New transfer station will allow Huntsville to grow transit service

Huntsville’s public transit system is slated for a big upgrade as plans are underway to build a new transit transfer station in the heart of downtown.

Huntsville City Council recently approved a design services contract with Fuqua & Partners Architects for the design of the station, to be constructed near the intersection of Pratt Avenue and Church Street. The design phase is expected to take about nine months, followed by demolition and site preparation.

Construction would likely begin in early 2023, with completion slated for September 2024. Mayor Tommy Battle believes the new station will improve public transit access for residents in all sectors of the City.

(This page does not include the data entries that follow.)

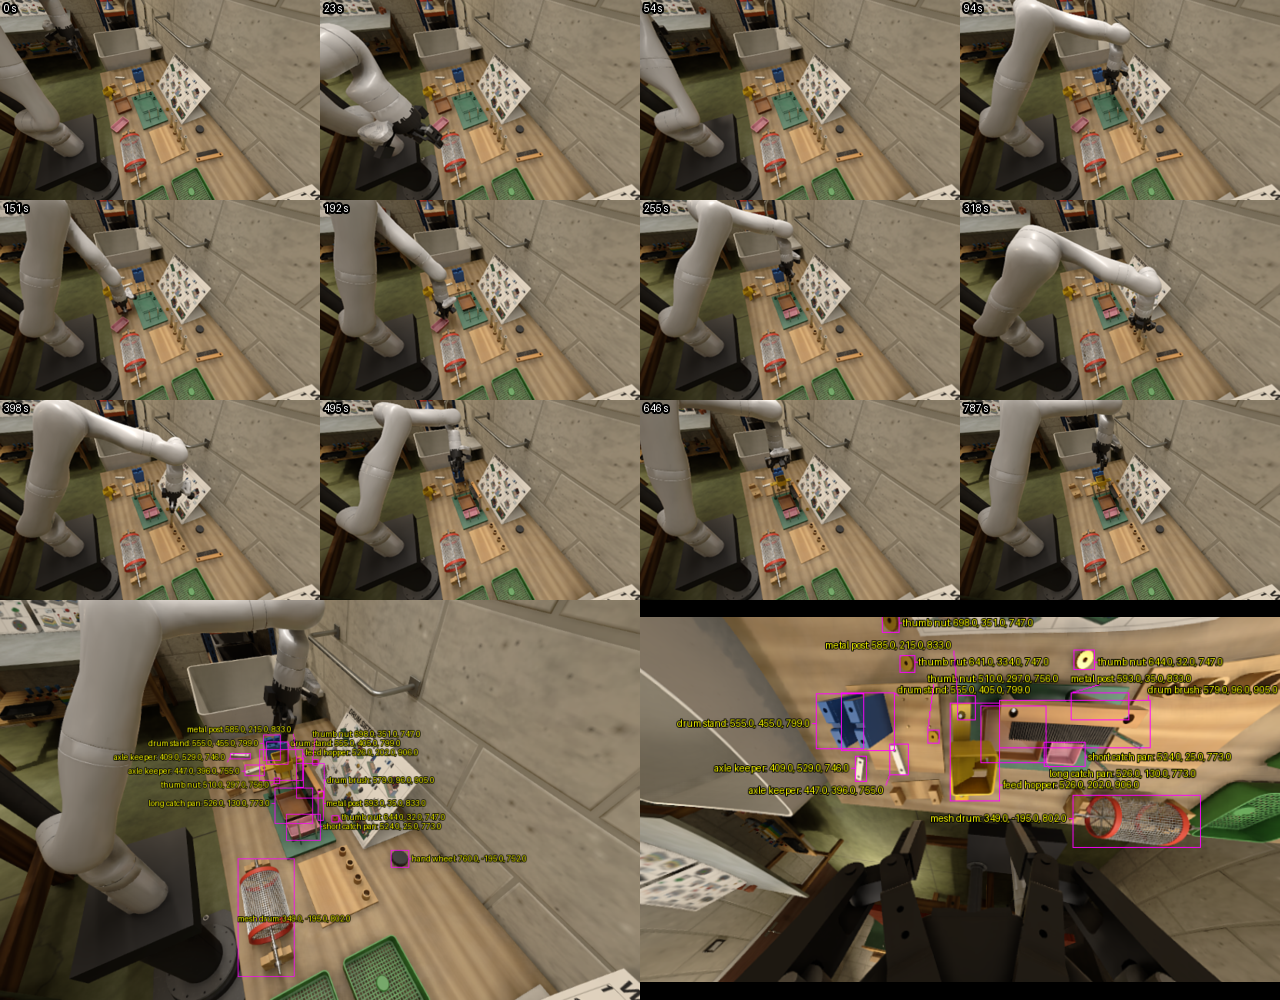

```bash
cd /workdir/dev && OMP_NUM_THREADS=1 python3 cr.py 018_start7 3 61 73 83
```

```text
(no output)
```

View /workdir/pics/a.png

“As more people move to Huntsville, adding more public transit routes is a priority,” he said. “So many of our citizens work on the west and north sides of the City, and we want to look at expanding service to meet those needs. Our entertainment offerings are growing along the University corridor, so we have to take that into consideration as well.”

The new station

The station project is being made possible by a $12.5 million Federal Transit Administration grant that will cover 80% of the total cost, with the City of Huntsville providing a 20% match.

Quisha Bryant, director of Parking and Public Transit, said the new station will accomplish several goals, including providing a safer environment for transit customers. To enhance safety, the facility will have a perimeter security fence like those at train stations and airports. Other features will include an upgraded video surveillance system and tighter access restrictions to restrooms, waiting areas and the transfer platform.


Further from downtown, employment, retail growth and residential density will dictate the rate of expansion of the transit network.”


The station will feature modern signage and real-time “next bus” technology, and the 45-foot station bays will be covered. There will also be separate waiting areas and customer amenities for Orbit and Greyhound passengers.

The new station will also accommodate ride-share services like Uber and Lyft as well as private pickups. An area for those vehicles, designed for easy entry and exit, will be just outside the ticketing office.

Huntsville will keep the existing station, but it will transition to a bus cleaning, fueling and service center. Other upgrades will include an expanded dispatch center, training room and updated employee areas.

Route additions

A significant benefit of the new station will be space for expanded service. The plan is to add fixed-bus routes to areas not currently served.

“Further from downtown, employment, retail growth and residential density will dictate the rate of expansion of the transit network,” Bryant said. “In other words, not all future bus service will necessarily operate out of the downtown area.”

Bryant said Huntsville Transit has completed the first two phases of a five-phase improvement plan by implementing 30-minute service frequency on routes 1, 2 and 4. Thirty-minute frequency is also available along the Route 5 and Route 6 corridors that travel north and south from downtown along Church Street, Whitesburg Drive, L&N Drive and to Airport Road.

With a re-evaluation of the plan set for spring 2022, Bryant said consideration for new bus routes and service is subject to the annual planning and budget approval process.

Additional space will also help. The current station has nine bus bays that can accommodate 30-foot buses. The new station will have 14 bays that can accommodate 45-foot buses, if the City chooses to purchase larger buses in the future.

“It’s also important to understand that as Huntsville grows, similar stations will be needed as part of the transit infrastructure,” Bryant said.